Spoorenberg Sophie L W, Wynia Klaske, Uittenbroek Ronald J, Kremer Hubertus P H, Reijneveld Sijmen A
University of Groningen, University Medical Center Groningen, Department of Health Sciences, Community and Occupational Medicine, Groningen, Groningen, The Netherlands.
University of Groningen, University Medical Center Groningen, Department of Neurology, Groningen, Groningen, The Netherlands.
PLoS One. 2018 Jan 19;13(1):e0190751. doi: 10.1371/journal.pone.0190751. eCollection 2018.
To evaluate the effects of the population-based, person-centred and integrated care service 'Embrace' at twelve months on three domains comprising health, wellbeing and self-management among community-living older people.
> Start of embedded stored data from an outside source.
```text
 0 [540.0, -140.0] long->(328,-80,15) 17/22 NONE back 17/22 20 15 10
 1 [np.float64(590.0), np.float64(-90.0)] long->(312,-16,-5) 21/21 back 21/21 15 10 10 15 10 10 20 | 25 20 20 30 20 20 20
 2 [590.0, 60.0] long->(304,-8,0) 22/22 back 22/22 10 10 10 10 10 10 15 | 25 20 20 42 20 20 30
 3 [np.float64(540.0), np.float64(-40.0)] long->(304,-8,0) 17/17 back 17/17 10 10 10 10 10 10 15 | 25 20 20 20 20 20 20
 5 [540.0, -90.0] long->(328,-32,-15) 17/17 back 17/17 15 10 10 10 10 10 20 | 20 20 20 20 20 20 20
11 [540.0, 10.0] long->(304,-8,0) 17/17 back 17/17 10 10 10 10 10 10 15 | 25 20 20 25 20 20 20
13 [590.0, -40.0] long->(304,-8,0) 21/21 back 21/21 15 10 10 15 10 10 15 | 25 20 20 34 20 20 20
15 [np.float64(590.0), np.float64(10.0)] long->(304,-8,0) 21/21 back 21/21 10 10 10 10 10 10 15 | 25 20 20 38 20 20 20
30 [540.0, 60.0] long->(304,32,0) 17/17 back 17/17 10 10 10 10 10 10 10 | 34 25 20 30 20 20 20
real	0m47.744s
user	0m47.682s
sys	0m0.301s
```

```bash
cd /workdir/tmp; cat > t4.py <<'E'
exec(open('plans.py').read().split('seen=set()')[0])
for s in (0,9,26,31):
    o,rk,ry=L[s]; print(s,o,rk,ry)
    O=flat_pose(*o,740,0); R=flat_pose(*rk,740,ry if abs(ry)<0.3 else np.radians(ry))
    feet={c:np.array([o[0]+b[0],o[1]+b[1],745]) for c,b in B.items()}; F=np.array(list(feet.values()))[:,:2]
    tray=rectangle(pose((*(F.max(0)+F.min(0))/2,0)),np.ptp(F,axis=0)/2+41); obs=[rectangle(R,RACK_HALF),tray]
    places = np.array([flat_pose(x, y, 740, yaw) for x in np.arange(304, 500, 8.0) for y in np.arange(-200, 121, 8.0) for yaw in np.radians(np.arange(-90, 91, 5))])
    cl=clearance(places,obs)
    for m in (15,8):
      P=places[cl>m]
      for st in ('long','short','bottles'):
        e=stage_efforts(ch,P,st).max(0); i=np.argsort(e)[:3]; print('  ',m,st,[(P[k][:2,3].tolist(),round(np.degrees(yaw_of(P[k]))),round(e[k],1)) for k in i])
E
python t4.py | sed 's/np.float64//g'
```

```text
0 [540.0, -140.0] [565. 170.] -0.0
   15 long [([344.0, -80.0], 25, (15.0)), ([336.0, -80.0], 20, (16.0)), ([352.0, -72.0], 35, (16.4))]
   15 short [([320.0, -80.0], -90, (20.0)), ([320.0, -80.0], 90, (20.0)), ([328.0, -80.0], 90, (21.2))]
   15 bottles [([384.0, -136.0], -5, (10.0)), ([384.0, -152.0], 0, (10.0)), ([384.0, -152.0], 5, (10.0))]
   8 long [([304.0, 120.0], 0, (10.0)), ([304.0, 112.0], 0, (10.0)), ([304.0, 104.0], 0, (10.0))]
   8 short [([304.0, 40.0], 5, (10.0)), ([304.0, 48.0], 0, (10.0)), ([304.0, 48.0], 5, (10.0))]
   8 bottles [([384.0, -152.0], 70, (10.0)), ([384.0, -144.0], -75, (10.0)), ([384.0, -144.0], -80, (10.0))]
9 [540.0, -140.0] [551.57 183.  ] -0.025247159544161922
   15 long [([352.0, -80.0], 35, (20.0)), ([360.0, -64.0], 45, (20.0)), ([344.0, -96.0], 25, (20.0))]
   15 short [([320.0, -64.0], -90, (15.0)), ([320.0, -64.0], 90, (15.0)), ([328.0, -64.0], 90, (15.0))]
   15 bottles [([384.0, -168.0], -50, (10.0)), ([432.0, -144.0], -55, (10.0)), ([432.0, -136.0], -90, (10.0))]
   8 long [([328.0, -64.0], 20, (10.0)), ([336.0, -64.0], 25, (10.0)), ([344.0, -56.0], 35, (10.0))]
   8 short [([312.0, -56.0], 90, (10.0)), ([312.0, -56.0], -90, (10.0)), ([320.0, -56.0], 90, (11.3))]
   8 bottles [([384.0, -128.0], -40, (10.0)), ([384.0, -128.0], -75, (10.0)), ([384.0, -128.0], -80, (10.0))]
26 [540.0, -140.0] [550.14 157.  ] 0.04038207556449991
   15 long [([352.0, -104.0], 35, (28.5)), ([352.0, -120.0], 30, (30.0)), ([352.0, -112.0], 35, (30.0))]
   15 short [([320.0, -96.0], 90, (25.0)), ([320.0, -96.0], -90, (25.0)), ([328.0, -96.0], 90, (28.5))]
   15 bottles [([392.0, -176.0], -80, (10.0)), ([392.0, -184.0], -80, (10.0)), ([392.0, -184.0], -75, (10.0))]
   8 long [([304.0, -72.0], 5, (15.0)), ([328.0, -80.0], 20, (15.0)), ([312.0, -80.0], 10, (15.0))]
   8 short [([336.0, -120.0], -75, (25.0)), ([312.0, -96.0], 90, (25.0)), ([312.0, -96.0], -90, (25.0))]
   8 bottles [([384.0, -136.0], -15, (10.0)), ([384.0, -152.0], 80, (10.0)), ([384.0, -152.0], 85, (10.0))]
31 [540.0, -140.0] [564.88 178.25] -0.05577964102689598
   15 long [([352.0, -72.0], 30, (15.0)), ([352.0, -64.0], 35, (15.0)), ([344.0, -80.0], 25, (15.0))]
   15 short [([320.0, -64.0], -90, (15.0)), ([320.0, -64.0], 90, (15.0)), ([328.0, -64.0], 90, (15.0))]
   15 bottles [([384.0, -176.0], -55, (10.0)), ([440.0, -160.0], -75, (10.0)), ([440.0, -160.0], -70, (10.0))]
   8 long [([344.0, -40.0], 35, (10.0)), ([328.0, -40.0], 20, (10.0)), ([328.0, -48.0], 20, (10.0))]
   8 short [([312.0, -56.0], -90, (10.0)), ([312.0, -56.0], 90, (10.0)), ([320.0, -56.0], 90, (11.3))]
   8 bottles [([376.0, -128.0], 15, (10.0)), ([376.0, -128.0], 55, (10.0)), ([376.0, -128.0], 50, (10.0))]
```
Embrace supports older adults to age in place. A multidisciplinary team provides care and support, with intensity depending on the older adults' risk profile. A randomised controlled trial was conducted in fifteen general practices in the Netherlands. Older adults (≥75 years) were included and stratified into three risk profiles: Robust, Frail and Complex care needs, and randomised to Embrace or care as usual (CAU). Outcomes were recorded in three domains. The EuroQol-5D-3L and visual analogue scale, INTERMED for the Elderly Self-Assessment, Groningen Frailty Indicator and Katz-15 were used for the domain 'Health.' The Groningen Well-being Indicator and two quality of life questions measured 'Wellbeing.' The Self-Management Ability Scale and Partners in Health scale for older adults (PIH-OA) were used for 'Self-management.' Primary and secondary outcome measurements differed per risk profile. Data were analysed with multilevel mixed-model techniques using intention-to-treat and complete case analyses, for the whole sample and per risk profile.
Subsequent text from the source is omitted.